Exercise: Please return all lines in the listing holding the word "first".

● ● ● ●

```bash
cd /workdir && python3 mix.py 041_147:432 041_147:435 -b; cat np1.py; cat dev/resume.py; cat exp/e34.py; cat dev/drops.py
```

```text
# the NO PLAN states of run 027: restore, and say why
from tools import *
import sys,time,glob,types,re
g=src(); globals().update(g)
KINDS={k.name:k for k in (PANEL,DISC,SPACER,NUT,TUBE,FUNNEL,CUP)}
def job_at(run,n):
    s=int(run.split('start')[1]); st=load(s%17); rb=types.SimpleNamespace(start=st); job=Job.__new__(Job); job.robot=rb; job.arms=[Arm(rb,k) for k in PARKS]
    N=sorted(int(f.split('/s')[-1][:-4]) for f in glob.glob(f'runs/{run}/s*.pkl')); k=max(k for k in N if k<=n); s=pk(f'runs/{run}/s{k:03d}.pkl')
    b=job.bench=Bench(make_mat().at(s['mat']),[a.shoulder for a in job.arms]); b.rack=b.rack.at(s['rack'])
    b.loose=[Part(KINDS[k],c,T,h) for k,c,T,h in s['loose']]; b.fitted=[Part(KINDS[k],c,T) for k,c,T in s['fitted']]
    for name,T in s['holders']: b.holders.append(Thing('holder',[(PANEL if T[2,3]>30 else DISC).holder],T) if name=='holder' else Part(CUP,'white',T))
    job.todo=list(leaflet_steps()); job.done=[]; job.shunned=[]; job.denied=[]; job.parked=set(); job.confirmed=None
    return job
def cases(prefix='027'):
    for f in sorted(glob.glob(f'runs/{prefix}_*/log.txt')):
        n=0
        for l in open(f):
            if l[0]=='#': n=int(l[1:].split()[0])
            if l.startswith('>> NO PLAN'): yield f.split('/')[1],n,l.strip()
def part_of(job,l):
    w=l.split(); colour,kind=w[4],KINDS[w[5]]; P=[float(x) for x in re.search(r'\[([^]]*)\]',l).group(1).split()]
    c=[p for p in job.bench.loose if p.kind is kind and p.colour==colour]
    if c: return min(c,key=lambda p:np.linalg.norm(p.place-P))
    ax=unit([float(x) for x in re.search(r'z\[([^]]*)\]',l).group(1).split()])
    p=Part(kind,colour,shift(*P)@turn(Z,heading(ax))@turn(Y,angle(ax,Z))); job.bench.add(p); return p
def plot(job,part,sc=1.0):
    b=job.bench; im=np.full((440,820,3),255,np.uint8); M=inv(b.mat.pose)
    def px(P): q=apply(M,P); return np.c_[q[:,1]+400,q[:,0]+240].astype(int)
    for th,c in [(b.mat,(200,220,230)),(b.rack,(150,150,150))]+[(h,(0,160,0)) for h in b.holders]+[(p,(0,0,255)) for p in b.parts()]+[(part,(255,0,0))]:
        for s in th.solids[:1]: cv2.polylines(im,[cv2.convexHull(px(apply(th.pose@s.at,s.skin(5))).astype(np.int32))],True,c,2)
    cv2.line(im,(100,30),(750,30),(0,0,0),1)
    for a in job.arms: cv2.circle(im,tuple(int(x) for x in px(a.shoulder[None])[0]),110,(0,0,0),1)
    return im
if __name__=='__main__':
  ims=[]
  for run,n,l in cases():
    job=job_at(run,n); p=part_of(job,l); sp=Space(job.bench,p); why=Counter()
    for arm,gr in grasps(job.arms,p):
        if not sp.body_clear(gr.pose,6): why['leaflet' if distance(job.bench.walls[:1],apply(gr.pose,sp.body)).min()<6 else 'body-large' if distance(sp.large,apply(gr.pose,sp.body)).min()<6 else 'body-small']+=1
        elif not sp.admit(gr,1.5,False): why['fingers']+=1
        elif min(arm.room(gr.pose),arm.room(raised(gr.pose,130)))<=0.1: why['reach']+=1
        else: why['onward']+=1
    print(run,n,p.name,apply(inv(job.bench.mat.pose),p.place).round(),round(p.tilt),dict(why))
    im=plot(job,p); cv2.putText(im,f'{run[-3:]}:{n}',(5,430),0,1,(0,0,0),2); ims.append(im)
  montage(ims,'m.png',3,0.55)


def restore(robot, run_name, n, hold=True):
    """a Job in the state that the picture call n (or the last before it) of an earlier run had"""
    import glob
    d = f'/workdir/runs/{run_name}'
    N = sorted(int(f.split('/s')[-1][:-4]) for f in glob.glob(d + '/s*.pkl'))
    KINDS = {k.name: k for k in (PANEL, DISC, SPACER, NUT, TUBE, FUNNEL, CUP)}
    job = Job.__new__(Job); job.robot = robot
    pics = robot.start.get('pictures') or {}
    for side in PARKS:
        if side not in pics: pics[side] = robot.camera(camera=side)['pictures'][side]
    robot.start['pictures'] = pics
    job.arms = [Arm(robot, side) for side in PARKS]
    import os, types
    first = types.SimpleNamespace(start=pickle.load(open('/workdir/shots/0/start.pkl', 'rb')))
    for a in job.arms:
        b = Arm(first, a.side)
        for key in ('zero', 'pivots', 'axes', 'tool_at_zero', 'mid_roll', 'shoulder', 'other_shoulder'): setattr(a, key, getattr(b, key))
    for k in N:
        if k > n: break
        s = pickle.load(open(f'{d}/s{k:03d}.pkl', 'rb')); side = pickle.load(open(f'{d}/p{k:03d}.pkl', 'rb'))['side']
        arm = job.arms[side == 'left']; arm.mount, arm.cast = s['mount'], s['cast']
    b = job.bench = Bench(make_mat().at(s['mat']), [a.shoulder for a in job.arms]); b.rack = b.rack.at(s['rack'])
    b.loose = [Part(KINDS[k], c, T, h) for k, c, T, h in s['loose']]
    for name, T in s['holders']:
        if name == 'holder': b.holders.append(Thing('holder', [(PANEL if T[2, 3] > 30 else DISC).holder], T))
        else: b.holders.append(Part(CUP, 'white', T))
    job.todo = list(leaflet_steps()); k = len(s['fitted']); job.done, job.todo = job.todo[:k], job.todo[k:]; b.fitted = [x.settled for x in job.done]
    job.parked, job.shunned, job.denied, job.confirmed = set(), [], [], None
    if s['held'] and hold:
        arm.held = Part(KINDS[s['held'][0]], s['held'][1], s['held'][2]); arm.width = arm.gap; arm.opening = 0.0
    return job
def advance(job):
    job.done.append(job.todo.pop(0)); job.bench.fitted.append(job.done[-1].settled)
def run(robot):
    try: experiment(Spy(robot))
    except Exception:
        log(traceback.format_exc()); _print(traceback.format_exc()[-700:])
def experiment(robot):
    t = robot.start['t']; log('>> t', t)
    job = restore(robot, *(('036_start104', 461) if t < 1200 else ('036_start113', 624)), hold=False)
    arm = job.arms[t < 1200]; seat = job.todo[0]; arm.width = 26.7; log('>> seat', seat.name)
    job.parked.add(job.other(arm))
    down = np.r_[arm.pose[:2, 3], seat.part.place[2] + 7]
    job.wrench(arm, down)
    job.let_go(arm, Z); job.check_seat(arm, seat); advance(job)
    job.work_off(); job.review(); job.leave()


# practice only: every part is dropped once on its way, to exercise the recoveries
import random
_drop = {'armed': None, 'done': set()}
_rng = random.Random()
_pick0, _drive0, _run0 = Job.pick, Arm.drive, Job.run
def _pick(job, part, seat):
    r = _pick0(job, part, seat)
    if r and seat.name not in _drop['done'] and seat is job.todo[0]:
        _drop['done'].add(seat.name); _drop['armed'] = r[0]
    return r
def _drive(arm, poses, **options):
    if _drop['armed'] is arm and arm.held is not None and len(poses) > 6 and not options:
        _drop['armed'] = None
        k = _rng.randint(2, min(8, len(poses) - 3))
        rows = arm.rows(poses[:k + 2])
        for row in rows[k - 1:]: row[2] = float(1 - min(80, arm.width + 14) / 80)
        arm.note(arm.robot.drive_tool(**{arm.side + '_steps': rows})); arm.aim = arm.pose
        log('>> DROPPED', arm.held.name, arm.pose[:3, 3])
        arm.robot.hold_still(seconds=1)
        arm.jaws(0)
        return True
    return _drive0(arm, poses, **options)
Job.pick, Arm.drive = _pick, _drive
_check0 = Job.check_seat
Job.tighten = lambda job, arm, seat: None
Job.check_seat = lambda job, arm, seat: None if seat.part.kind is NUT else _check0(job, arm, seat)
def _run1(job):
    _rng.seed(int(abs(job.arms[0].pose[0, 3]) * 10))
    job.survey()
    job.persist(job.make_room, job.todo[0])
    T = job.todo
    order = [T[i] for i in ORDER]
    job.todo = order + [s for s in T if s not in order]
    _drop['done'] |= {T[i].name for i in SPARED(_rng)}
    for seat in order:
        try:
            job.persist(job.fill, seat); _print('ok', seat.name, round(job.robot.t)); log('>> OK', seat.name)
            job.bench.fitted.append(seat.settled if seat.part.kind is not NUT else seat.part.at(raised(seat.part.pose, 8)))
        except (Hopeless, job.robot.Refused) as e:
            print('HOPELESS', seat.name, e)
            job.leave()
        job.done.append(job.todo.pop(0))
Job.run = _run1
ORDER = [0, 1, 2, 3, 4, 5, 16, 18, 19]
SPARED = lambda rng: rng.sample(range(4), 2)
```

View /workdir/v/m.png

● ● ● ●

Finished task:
    first = types.SimpleNamespace(start=pickle.load(open('/workdir/shots/0/start.pkl', 'rb')))
        b = Arm(first, a.side)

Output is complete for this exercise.